The e-commerce giant had nixed encryption on the slates, a move cybersecurity experts panned. Now it says it'll bring the technology back.

Ian Sherr Contributor and Former Editor at Large / News
Ian Sherr (he/him/his) grew up in the San Francisco Bay Area, so he's always had a connection to the tech world. As an editor at large at CNET, he wrote about Apple, Microsoft, VR, video games and internet troubles. Aside from writing, he tinkers with tech at home, is a longtime fencer -- the kind with swords -- and began woodworking during the pandemic.
Ian Sherr
2 min read

At one point, Amazon was in the odd position of being both a champion of users' privacy and an enemy of it.

Josh Miller/CNET

Amazon has had a change of heart.

In the past 48 hours, the Seattle-based Internet retailer has announced a new slate of Echo voice-controlled products, joined an amicus brief supporting Apple in a privacy fight with the FBI, said it removed encryption technology from its Fire OS software powering its tablets and then, late on Friday, promised to add it back.

If the last two items on the list caused you to do a double take, you're not alone.

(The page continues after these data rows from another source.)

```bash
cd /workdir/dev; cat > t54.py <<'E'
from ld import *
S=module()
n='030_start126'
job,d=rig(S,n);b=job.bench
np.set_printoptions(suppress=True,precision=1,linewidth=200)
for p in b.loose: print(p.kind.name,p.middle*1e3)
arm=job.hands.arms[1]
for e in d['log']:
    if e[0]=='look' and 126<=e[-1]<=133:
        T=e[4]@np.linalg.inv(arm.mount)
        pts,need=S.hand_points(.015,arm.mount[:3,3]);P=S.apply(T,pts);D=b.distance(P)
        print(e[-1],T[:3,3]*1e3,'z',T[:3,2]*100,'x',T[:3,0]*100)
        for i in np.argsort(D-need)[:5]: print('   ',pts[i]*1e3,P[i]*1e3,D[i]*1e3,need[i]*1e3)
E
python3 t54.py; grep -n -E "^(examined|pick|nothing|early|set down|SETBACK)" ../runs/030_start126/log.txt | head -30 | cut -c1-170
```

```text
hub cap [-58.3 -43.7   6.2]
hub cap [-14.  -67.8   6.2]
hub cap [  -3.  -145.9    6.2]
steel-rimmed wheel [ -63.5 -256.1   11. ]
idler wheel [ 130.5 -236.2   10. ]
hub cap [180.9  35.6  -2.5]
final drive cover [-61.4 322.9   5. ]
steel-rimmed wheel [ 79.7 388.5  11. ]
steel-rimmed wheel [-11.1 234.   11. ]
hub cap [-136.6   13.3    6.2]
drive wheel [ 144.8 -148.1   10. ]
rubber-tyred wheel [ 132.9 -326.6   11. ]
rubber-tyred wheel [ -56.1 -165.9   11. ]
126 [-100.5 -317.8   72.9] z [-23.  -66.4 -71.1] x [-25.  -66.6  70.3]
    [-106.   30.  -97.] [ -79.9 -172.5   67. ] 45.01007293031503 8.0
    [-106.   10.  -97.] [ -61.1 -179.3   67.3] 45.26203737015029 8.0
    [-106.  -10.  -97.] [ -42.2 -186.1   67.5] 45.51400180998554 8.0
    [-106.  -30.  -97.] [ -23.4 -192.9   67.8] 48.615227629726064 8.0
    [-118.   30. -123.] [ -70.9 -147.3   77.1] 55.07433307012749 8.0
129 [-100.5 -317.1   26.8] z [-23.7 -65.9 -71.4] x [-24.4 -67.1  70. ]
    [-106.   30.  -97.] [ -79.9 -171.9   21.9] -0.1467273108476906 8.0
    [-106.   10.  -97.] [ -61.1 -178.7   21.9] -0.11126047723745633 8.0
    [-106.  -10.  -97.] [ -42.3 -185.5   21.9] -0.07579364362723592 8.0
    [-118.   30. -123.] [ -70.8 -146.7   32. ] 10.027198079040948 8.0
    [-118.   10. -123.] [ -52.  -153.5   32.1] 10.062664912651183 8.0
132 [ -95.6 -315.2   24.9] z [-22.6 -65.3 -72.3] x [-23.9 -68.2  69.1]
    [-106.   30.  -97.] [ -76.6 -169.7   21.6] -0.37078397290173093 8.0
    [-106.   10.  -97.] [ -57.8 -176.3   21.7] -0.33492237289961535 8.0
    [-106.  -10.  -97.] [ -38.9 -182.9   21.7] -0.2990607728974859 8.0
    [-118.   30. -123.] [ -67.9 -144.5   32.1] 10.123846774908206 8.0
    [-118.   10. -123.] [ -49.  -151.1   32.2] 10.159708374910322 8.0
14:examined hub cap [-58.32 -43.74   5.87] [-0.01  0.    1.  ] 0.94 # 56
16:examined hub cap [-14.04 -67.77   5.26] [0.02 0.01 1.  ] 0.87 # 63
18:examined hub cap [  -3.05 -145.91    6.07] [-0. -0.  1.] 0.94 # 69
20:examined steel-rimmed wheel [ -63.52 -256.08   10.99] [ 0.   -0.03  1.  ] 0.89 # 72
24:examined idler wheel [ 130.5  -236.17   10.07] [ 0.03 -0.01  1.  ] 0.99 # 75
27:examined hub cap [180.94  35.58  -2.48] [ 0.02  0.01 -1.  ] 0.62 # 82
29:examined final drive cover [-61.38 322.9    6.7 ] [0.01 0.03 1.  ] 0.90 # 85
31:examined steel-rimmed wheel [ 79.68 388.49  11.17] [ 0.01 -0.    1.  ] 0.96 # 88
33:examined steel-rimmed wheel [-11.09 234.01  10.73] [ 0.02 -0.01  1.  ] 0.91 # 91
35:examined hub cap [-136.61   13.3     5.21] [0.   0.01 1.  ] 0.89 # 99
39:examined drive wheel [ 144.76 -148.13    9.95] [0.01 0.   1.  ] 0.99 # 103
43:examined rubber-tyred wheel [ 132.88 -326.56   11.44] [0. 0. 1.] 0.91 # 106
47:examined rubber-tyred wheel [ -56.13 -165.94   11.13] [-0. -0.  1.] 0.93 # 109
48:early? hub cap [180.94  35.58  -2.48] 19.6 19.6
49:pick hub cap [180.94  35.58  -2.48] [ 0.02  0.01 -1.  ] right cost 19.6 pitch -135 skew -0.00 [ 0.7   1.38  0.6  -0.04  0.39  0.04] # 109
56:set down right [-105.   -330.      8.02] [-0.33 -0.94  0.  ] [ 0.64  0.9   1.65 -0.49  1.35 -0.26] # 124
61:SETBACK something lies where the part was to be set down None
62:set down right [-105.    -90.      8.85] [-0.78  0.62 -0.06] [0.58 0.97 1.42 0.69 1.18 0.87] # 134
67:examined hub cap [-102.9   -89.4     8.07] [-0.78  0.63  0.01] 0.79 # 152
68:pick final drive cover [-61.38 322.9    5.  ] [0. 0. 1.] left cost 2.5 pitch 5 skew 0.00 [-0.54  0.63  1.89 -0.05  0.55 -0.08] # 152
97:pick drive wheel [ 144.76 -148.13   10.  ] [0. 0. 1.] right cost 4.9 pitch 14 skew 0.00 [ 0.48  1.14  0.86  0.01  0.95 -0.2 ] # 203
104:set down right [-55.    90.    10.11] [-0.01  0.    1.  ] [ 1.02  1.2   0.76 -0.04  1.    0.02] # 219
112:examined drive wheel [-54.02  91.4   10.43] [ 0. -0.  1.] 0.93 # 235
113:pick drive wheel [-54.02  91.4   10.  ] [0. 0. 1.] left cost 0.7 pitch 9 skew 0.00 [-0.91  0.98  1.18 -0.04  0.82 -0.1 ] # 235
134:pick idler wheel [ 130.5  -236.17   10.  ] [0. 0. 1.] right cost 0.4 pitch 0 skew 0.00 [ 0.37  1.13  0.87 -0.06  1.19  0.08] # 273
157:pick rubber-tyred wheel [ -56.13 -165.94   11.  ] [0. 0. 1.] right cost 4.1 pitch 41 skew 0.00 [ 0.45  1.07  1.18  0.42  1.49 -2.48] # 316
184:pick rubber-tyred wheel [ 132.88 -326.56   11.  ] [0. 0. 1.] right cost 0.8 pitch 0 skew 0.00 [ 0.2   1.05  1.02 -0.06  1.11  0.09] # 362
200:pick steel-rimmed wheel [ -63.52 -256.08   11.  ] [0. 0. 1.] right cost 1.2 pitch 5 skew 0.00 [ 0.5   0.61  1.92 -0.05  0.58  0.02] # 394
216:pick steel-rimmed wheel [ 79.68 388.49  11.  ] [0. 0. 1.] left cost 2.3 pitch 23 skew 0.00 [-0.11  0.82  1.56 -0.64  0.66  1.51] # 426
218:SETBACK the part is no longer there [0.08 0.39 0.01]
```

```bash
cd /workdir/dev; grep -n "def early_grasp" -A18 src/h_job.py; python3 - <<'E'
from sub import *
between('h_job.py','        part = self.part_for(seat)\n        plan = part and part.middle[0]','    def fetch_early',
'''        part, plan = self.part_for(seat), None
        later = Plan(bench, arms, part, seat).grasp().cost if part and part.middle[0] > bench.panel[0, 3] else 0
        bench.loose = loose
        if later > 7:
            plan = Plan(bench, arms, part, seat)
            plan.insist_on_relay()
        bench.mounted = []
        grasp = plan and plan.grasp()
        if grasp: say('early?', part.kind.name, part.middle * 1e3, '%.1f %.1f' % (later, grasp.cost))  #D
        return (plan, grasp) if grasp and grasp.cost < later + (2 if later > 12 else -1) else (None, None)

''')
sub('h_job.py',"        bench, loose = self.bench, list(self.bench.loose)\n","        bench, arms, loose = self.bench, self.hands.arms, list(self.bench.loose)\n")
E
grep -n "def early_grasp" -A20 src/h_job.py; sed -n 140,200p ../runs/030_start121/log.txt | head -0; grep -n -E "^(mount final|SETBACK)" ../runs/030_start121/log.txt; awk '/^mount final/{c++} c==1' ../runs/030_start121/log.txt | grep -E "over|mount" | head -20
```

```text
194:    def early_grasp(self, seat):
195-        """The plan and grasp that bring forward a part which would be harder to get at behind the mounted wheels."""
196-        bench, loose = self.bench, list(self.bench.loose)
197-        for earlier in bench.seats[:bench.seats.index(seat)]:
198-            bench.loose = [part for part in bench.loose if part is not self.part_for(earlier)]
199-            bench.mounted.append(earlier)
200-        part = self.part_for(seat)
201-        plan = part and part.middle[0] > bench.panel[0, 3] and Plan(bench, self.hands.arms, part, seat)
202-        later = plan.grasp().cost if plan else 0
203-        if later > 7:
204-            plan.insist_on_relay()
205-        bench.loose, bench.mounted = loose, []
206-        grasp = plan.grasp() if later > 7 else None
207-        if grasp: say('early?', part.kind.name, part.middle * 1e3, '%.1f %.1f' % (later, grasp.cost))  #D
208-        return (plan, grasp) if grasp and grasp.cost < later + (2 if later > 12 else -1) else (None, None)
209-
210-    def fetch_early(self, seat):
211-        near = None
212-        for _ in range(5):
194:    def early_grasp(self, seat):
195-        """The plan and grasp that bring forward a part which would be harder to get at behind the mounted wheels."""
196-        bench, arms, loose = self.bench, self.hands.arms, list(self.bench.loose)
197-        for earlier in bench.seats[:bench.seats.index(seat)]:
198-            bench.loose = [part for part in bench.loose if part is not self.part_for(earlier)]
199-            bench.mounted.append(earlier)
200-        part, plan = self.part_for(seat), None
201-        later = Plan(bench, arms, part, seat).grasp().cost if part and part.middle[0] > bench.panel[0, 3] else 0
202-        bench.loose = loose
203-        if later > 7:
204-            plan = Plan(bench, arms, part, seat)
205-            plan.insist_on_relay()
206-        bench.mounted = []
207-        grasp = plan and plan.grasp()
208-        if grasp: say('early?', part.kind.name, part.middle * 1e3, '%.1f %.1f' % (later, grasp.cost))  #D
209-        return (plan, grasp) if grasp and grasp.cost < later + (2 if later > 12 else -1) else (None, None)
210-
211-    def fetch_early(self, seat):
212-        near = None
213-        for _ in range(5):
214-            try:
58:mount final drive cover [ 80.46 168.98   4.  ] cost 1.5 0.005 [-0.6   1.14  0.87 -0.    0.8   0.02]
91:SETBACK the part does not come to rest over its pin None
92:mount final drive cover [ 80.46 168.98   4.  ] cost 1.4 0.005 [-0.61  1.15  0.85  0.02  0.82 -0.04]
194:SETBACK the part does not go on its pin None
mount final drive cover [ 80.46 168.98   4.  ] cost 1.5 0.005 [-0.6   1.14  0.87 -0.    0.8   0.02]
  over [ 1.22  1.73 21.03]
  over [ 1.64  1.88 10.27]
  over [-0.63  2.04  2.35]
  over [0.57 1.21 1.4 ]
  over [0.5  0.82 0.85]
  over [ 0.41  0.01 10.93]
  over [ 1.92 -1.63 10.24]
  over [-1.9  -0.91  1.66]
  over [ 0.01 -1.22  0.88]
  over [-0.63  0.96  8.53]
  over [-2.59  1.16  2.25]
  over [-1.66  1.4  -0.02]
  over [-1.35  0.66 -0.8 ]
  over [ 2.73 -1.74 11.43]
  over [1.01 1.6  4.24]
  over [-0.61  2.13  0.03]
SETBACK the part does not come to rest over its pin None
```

Though most tech companies have spent the past couple of years strengthening data privacy technology for their Internet services and devices, Amazon appeared to have moved to actually weaken it when the company removed an option for Kindle Fire tablet owners to encrypt the data on their devices, jumbling up the information using an algorithm. When news spread that Amazon was disabling this technology in the latest update for its software powering these tablets, the company said it was doing so because not enough customers were using it.

Watch this: Seriously, Amazon? Fire tablets drop encryption, are less secure

The announcement landed with a thud around Silicon Valley, which spent the last week lining up behind Apple in a showdown with the US government over customers' privacy. At the heart of the debate was whether the company should be forced, by a court order, to help the FBI hack into an encrypted iPhone used by one of the terrorists in the San Bernardino, California, attack. Apple argues that the government's requests are unconstitutional; the FBI has said accessing the phone is a matter of national security.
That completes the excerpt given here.